Propos recueillis par Wilson Le Personnic
Publié le 13 avril 2015
Avec Vanishing Point, Marc Lainé poursuit son exploration d’un théâtre aux frontières du cinéma, de la musique et du rêve. Entre road trip halluciné dans le Nord du Québec et plongée intime dans les limbes d’une femme en fuite, il orchestre un récit à la croisée des mondes, porté par une scénographie inventive et une distribution franco-québécoise d’exception. Rencontre avec un metteur en scène qui trace ses routes mentales à même le plateau.
Quel a été le point de départ de Vanishing Point ? Comment les figures de Tom, Suzanne et Jo ont-elles surgi dans ton imaginaire ?

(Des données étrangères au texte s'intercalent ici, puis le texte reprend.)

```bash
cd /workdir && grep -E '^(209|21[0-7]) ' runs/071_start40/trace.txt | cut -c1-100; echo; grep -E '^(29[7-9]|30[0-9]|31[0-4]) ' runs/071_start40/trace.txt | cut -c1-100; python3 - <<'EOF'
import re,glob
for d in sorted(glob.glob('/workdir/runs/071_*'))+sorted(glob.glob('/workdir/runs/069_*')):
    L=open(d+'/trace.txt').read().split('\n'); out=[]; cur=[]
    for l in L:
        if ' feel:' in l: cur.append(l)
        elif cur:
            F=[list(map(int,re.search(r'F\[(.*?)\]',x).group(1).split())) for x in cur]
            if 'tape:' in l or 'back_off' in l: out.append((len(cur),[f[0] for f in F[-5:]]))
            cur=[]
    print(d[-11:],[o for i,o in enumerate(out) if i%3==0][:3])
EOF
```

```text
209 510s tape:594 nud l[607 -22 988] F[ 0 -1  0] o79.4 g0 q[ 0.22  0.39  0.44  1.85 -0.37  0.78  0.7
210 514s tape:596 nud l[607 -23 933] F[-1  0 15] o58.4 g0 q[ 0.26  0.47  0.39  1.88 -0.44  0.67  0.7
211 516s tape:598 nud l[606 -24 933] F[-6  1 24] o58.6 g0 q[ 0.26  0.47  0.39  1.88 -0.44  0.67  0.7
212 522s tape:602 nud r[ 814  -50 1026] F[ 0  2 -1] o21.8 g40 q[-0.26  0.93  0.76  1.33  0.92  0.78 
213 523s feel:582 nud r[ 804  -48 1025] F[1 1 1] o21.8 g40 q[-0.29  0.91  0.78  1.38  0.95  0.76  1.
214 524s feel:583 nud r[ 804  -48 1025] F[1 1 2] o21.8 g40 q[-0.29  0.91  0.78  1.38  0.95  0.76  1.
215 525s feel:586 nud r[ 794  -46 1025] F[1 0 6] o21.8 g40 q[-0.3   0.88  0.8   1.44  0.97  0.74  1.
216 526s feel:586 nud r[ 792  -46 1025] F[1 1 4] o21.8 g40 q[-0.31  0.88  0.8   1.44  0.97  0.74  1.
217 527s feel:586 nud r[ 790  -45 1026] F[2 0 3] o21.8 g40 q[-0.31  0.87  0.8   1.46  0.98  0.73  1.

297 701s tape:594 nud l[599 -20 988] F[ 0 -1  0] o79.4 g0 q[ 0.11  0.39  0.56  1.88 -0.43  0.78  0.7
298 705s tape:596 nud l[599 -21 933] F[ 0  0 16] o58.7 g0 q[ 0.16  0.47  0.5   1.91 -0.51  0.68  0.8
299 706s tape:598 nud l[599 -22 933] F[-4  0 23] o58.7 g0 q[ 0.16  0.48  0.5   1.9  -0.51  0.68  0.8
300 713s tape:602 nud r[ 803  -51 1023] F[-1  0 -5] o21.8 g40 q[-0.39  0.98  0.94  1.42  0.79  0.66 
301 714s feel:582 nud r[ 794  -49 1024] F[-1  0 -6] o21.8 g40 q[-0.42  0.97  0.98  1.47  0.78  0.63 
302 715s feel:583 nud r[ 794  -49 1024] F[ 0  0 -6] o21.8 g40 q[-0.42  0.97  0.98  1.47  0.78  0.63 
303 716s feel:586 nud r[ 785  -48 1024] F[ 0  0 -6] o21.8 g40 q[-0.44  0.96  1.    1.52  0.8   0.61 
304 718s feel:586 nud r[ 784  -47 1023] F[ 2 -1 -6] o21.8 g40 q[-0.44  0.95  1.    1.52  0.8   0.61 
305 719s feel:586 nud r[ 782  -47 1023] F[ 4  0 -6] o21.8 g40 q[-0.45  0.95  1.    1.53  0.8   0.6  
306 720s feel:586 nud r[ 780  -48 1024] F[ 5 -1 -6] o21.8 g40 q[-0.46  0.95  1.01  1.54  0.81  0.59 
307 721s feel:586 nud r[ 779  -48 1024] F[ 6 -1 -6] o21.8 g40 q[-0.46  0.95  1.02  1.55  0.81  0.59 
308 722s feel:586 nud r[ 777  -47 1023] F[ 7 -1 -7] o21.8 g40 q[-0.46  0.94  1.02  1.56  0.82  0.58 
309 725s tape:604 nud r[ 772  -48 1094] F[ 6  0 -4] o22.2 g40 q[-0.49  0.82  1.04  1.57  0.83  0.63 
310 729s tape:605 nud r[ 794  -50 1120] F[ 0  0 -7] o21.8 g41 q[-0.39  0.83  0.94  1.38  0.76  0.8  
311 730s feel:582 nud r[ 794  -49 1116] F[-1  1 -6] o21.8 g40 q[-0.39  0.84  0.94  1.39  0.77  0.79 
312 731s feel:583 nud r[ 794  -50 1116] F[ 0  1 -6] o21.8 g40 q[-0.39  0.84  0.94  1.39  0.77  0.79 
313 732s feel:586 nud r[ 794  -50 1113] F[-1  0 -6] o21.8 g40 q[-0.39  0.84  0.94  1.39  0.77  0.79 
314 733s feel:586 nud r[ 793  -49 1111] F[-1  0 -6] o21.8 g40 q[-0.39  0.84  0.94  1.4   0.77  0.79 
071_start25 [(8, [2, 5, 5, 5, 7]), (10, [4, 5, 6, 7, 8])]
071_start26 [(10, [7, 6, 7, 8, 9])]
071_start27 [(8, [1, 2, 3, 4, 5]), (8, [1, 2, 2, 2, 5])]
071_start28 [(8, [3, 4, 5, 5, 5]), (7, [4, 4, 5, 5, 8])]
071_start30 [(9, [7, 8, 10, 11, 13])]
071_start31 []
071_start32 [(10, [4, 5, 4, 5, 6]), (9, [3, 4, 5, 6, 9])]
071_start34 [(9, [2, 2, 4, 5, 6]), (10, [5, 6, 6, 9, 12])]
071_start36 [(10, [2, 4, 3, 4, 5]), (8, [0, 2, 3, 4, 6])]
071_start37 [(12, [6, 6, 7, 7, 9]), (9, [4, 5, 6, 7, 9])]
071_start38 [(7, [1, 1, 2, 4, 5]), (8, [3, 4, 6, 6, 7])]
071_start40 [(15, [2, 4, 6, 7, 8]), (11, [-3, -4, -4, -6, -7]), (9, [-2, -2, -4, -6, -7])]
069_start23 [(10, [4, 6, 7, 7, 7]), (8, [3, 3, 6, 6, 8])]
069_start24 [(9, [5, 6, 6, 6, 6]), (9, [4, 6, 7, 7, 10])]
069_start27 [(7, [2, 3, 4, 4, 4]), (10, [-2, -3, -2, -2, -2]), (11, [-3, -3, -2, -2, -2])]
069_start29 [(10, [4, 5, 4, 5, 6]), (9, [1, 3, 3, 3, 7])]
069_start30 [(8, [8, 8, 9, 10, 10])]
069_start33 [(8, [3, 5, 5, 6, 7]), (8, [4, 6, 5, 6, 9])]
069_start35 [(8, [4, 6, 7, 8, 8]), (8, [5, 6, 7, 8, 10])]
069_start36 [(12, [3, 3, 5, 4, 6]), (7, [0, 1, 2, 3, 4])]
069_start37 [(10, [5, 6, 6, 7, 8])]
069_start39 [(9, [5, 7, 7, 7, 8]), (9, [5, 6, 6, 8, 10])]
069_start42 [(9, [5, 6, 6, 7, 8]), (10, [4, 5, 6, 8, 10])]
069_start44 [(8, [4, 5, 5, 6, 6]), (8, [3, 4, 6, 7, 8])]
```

C’est toujours difficile de décrire précisément un processus de création. Pour chaque projet, il y a une intuition fondatrice, un flash, un vertige, qui conditionne tout ce qui suivra. Pour Vanishing Point, je voulais absolument mettre en scène un road trip, ce genre si cinématographique, mais le transposer au théâtre, dans un espace clos et immobile. Très vite, le voyage est devenu mental, intérieur. Alors est née l’image de cette femme, Suzanne, enfermée dans son garage, en train de se suicider au gaz d’échappement, et qui, dans cette suspension entre vie et mort, entame un voyage hallucinatoire. C’est dans cette atmosphère que sont apparus les premiers éléments : une voiture, un groupe de rock, une chanteuse fantomatique, et un jeune auto-stoppeur surgissant comme un messager ou un souvenir. Au départ, je pensais situer cette histoire aux États-Unis. Mais une rencontre avec Ginette Noiseux, directrice de l’Espace Go à Montréal, a tout changé. Elle m’a parlé de la route de la Baie-James, un ruban de 600 kilomètres qui traverse le territoire Eeyou Istchee des Cris, un espace vaste, isolé, mystique. Je suis parti là-bas. Et cette traversée a nourri tout le récit.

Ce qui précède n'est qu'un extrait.